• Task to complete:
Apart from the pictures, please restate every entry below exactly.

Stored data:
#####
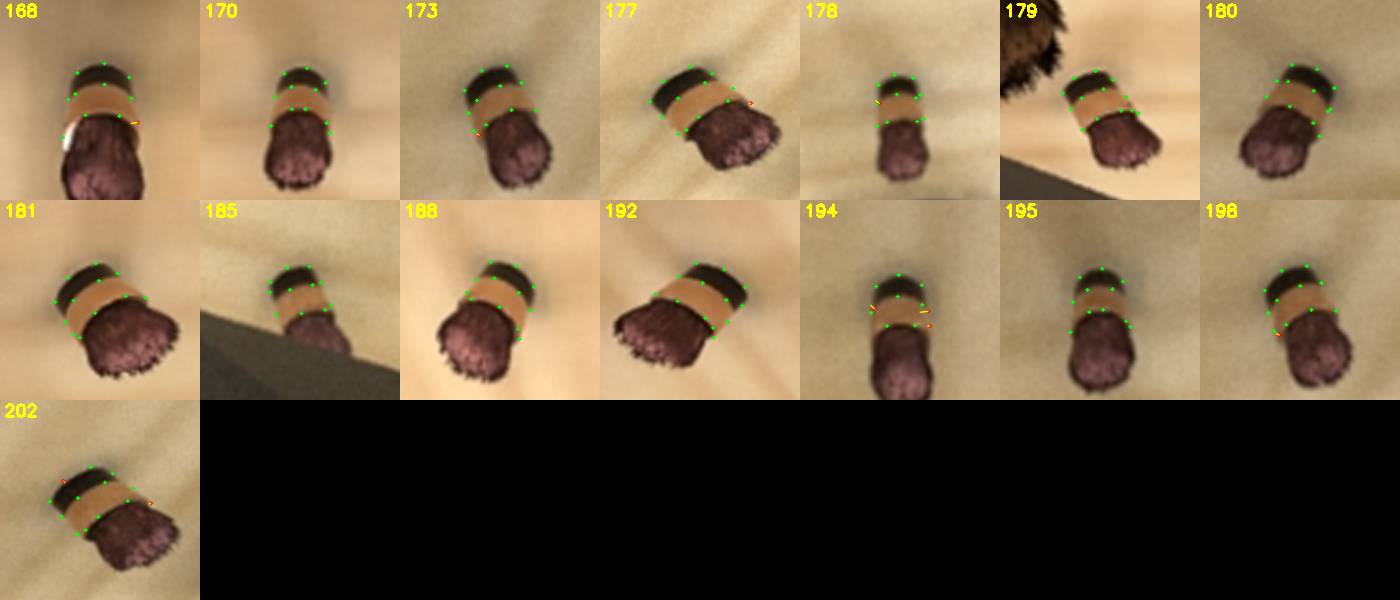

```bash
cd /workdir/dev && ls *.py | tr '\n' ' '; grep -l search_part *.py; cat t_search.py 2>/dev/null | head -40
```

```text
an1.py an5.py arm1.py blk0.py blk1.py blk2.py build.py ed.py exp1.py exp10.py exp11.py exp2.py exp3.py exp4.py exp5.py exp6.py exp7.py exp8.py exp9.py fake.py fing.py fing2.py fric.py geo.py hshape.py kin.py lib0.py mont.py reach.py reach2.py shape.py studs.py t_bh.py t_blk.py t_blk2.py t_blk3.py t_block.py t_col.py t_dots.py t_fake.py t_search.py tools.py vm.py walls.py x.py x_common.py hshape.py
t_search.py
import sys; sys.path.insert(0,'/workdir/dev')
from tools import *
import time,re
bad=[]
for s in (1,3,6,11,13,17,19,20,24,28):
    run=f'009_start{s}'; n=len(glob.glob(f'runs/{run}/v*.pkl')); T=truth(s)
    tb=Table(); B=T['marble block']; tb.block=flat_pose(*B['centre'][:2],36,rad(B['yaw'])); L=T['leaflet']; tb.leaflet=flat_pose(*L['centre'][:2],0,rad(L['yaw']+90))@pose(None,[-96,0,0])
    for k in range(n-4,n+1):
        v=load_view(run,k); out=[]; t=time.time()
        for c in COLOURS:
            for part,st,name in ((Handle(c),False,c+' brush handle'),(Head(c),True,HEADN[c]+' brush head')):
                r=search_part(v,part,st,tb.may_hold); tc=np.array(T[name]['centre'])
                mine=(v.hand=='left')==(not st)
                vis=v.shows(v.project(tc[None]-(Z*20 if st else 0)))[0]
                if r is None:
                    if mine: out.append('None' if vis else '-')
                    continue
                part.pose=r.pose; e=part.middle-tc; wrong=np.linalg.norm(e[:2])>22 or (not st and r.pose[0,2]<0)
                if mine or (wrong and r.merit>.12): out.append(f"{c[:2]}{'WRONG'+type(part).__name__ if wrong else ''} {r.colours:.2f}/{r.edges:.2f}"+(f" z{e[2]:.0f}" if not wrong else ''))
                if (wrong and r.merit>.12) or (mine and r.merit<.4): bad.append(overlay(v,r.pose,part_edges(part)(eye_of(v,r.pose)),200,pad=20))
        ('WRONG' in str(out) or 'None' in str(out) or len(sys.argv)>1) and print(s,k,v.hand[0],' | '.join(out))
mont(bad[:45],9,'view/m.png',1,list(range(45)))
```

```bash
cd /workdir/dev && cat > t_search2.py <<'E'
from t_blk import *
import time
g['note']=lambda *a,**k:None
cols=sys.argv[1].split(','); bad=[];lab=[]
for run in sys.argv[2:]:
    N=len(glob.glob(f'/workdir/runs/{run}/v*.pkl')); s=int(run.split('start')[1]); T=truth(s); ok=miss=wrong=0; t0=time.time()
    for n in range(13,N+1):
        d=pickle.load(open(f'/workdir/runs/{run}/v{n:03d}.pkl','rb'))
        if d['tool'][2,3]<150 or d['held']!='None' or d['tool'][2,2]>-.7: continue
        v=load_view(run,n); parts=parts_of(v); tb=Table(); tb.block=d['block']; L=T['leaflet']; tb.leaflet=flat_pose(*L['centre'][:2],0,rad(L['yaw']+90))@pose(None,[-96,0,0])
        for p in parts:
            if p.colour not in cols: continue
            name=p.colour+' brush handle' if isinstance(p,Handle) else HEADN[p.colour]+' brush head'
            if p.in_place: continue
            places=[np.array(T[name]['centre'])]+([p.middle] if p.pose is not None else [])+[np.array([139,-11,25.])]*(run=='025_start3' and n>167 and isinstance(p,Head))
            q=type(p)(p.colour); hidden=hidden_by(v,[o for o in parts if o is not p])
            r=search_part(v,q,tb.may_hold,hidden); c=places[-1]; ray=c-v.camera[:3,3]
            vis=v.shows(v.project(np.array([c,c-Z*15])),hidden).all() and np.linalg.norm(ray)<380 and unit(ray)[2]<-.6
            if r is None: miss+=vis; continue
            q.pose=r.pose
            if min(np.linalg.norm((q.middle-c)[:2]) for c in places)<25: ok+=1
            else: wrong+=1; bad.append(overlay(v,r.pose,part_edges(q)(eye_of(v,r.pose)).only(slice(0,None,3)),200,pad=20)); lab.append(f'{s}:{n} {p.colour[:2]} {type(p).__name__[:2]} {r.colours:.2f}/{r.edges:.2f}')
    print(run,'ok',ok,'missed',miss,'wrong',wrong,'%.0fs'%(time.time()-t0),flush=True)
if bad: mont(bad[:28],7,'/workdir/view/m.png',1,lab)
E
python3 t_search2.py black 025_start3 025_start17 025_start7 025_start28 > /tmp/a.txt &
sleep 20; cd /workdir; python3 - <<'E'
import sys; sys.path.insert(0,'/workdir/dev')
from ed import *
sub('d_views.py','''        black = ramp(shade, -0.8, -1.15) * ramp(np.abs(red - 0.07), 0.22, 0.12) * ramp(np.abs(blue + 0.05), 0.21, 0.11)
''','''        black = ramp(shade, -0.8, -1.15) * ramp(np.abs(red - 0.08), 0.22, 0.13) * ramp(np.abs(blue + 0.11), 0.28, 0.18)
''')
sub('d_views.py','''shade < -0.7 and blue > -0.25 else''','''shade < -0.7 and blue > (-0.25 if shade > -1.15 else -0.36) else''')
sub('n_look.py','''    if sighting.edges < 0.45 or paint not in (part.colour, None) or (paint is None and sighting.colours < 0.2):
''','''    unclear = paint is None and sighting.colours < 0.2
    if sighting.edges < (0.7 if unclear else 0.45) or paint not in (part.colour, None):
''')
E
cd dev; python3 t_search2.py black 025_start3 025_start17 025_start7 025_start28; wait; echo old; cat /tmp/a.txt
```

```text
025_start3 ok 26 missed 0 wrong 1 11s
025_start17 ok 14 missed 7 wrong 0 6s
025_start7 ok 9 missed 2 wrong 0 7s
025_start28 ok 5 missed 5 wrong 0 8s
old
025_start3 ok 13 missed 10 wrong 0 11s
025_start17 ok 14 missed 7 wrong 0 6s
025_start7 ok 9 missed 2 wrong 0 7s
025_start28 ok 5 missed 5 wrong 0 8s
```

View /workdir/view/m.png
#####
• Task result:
```bash
cd /workdir/dev && ls *.py | tr '\n' ' '; grep -l search_part *.py; cat t_search.py 2>/dev/null | head -40
```

```text
an1.py an5.py arm1.py blk0.py blk1.py blk2.py build.py ed.py exp1.py exp10.py exp11.py exp2.py exp3.py exp4.py exp5.py exp6.py exp7.py exp8.py exp9.py fake.py fing.py fing2.py fric.py geo.py hshape.py kin.py lib0.py mont.py reach.py reach2.py shape.py studs.py t_bh.py t_blk.py t_blk2.py t_blk3.py t_block.py t_col.py t_dots.py t_fake.py t_search.py tools.py vm.py walls.py x.py x_common.py hshape.py
t_search.py
import sys; sys.path.insert(0,'/workdir/dev')
from tools import *
import time,re
bad=[]
for s in (1,3,6,11,13,17,19,20,24,28):
    run=f'009_start{s}'; n=len(glob.glob(f'runs/{run}/v*.pkl')); T=truth(s)
    tb=Table(); B=T['marble block']; tb.block=flat_pose(*B['centre'][:2],36,rad(B['yaw'])); L=T['leaflet']; tb.leaflet=flat_pose(*L['centre'][:2],0,rad(L['yaw']+90))@pose(None,[-96,0,0])
    for k in range(n-4,n+1):
        v=load_view(run,k); out=[]; t=time.time()
        for c in COLOURS:
            for part,st,name in ((Handle(c),False,c+' brush handle'),(Head(c),True,HEADN[c]+' brush head')):
                r=search_part(v,part,st,tb.may_hold); tc=np.array(T[name]['centre'])
                mine=(v.hand=='left')==(not st)
                vis=v.shows(v.project(tc[None]-(Z*20 if st else 0)))[0]
                if r is None:
                    if mine: out.append('None' if vis else '-')
                    continue
                part.pose=r.pose; e=part.middle-tc; wrong=np.linalg.norm(e[:2])>22 or (not st and r.pose[0,2]<0)
                if mine or (wrong and r.merit>.12): out.append(f"{c[:2]}{'WRONG'+type(part).__name__ if wrong else ''} {r.colours:.2f}/{r.edges:.2f}"+(f" z{e[2]:.0f}" if not wrong else ''))
                if (wrong and r.merit>.12) or (mine and r.merit<.4): bad.append(overlay(v,r.pose,part_edges(part)(eye_of(v,r.pose)),200,pad=20))
        ('WRONG' in str(out) or 'None' in str(out) or len(sys.argv)>1) and print(s,k,v.hand[0],' | '.join(out))
mont(bad[:45],9,'view/m.png',1,list(range(45)))
```

```bash
cd /workdir/dev && cat > t_search2.py <<'E'
from t_blk import *
import time
g['note']=lambda *a,**k:None
cols=sys.argv[1].split(','); bad=[];lab=[]
for run in sys.argv[2:]:
    N=len(glob.glob(f'/workdir/runs/{run}/v*.pkl')); s=int(run.split('start')[1]); T=truth(s); ok=miss=wrong=0; t0=time.time()
    for n in range(13,N+1):
        d=pickle.load(open(f'/workdir/runs/{run}/v{n:03d}.pkl','rb'))
        if d['tool'][2,3]<150 or d['held']!='None' or d['tool'][2,2]>-.7: continue
        v=load_view(run,n); parts=parts_of(v); tb=Table(); tb.block=d['block']; L=T['leaflet']; tb.leaflet=flat_pose(*L['centre'][:2],0,rad(L['yaw']+90))@pose(None,[-96,0,0])
        for p in parts:
            if p.colour not in cols: continue
            name=p.colour+' brush handle' if isinstance(p,Handle) else HEADN[p.colour]+' brush head'
            if p.in_place: continue
            places=[np.array(T[name]['centre'])]+([p.middle] if p.pose is not None else [])+[np.array([139,-11,25.])]*(run=='025_start3' and n>167 and isinstance(p,Head))
            q=type(p)(p.colour); hidden=hidden_by(v,[o for o in parts if o is not p])
            r=search_part(v,q,tb.may_hold,hidden); c=places[-1]; ray=c-v.camera[:3,3]
            vis=v.shows(v.project(np.array([c,c-Z*15])),hidden).all() and np.linalg.norm(ray)<380 and unit(ray)[2]<-.6
            if r is None: miss+=vis; continue
            q.pose=r.pose
            if min(np.linalg.norm((q.middle-c)[:2]) for c in places)<25: ok+=1
            else: wrong+=1; bad.append(overlay(v,r.pose,part_edges(q)(eye_of(v,r.pose)).only(slice(0,None,3)),200,pad=20)); lab.append(f'{s}:{n} {p.colour[:2]} {type(p).__name__[:2]} {r.colours:.2f}/{r.edges:.2f}')
    print(run,'ok',ok,'missed',miss,'wrong',wrong,'%.0fs'%(time.time()-t0),flush=True)
if bad: mont(bad[:28],7,'/workdir/view/m.png',1,lab)
E
python3 t_search2.py black 025_start3 025_start17 025_start7 025_start28 > /tmp/a.txt &
sleep 20; cd /workdir; python3 - <<'E'
import sys; sys.path.insert(0,'/workdir/dev')
from ed import *
sub('d_views.py','''        black = ramp(shade, -0.8, -1.15) * ramp(np.abs(red - 0.07), 0.22, 0.12) * ramp(np.abs(blue + 0.05), 0.21, 0.11)
''','''        black = ramp(shade, -0.8, -1.15) * ramp(np.abs(red - 0.08), 0.22, 0.13) * ramp(np.abs(blue + 0.11), 0.28, 0.18)
''')
sub('d_views.py','''shade < -0.7 and blue > -0.25 else''','''shade < -0.7 and blue > (-0.25 if shade > -1.15 else -0.36) else''')
sub('n_look.py','''    if sighting.edges < 0.45 or paint not in (part.colour, None) or (paint is None and sighting.colours < 0.2):
''','''    unclear = paint is None and sighting.colours < 0.2
    if sighting.edges < (0.7 if unclear else 0.45) or paint not in (part.colour, None):
''')
E
cd dev; python3 t_search2.py black 025_start3 025_start17 025_start7 025_start28; wait; echo old; cat /tmp/a.txt
```

```text
025_start3 ok 26 missed 0 wrong 1 11s
025_start17 ok 14 missed 7 wrong 0 6s
025_start7 ok 9 missed 2 wrong 0 7s
025_start28 ok 5 missed 5 wrong 0 8s
old
025_start3 ok 13 missed 10 wrong 0 11s
025_start17 ok 14 missed 7 wrong 0 6s
025_start7 ok 9 missed 2 wrong 0 7s
025_start28 ok 5 missed 5 wrong 0 8s
```

View /workdir/view/m.png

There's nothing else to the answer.